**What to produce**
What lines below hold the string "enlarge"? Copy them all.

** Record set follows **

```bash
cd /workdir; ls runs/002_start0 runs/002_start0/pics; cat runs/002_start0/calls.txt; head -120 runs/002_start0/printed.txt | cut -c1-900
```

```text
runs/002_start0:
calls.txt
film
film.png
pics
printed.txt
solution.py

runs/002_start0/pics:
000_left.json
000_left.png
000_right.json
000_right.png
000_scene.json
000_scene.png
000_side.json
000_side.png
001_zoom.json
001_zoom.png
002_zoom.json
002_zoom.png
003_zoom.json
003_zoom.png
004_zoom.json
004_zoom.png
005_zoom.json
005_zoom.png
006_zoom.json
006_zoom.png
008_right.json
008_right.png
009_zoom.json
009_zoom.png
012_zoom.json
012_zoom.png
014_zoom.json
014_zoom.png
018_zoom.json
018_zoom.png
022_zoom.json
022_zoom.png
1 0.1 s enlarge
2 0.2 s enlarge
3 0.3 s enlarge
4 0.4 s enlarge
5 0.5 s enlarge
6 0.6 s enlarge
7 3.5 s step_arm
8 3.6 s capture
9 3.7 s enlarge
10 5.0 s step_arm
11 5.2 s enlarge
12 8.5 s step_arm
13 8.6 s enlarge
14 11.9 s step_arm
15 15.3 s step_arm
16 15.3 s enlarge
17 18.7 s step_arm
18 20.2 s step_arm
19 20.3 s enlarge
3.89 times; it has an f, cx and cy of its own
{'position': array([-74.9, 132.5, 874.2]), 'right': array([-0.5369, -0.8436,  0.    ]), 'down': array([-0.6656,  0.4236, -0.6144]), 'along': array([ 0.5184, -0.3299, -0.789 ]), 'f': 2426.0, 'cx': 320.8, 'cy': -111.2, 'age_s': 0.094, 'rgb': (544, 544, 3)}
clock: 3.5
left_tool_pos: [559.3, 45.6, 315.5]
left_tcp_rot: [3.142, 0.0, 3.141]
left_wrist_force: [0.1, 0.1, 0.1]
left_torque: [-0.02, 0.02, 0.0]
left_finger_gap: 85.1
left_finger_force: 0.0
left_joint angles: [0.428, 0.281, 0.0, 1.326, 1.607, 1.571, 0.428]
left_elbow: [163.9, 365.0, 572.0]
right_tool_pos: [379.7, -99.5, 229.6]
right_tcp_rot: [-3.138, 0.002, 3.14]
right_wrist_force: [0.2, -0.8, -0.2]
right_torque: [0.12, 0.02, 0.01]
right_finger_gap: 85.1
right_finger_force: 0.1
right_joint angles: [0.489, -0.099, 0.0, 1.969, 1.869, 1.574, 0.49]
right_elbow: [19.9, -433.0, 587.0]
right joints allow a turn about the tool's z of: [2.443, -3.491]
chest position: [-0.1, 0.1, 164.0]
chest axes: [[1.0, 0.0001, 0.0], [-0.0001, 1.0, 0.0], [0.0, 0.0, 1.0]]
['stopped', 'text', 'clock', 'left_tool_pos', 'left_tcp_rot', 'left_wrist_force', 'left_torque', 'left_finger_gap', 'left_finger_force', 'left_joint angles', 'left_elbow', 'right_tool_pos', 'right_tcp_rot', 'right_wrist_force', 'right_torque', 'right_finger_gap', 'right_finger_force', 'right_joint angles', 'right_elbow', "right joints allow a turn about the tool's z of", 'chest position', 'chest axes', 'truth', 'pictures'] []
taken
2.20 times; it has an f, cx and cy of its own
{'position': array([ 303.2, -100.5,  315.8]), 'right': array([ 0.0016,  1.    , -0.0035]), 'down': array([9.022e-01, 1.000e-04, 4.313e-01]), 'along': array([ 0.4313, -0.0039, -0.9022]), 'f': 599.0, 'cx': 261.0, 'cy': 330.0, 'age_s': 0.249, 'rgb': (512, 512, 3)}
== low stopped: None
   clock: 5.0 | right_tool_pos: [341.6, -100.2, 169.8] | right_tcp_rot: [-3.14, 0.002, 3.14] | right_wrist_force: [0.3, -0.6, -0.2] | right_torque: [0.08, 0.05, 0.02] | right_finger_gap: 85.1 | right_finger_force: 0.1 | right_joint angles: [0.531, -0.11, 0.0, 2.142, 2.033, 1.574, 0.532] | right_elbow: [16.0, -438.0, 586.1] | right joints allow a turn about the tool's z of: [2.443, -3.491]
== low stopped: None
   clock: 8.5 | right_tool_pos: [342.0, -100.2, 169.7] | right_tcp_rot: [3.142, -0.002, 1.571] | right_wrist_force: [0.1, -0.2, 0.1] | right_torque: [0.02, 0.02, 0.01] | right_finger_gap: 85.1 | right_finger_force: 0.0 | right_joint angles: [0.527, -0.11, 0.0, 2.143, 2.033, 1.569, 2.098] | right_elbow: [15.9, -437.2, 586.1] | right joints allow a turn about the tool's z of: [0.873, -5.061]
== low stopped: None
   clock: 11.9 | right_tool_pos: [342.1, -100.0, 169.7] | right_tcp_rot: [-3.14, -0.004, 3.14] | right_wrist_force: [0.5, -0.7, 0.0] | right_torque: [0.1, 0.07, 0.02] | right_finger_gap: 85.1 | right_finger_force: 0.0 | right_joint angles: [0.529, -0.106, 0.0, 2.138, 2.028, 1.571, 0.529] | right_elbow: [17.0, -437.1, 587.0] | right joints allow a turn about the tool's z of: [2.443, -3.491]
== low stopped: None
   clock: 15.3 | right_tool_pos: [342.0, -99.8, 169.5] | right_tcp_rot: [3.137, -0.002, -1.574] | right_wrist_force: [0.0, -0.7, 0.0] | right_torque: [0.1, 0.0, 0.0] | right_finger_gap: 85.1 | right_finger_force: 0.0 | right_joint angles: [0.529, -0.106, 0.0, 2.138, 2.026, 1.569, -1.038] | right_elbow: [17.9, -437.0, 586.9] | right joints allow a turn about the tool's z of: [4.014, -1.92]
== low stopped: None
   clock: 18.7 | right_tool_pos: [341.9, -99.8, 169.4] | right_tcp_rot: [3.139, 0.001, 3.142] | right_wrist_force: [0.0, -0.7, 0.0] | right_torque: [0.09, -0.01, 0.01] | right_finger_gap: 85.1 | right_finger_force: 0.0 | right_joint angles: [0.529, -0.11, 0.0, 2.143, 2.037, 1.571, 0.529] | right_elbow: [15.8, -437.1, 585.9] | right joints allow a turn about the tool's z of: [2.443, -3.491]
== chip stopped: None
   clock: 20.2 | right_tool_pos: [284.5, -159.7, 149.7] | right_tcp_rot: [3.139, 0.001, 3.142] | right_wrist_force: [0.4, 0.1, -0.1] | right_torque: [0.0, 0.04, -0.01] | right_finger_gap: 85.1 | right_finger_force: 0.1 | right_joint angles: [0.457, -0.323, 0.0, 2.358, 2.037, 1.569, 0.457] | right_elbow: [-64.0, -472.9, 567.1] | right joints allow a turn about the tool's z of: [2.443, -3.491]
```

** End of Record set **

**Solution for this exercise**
1 0.1 s enlarge
2 0.2 s enlarge
3 0.3 s enlarge
4 0.4 s enlarge
5 0.5 s enlarge
6 0.6 s enlarge
9 3.7 s enlarge
11 5.2 s enlarge
13 8.6 s enlarge
16 15.3 s enlarge
19 20.3 s enlarge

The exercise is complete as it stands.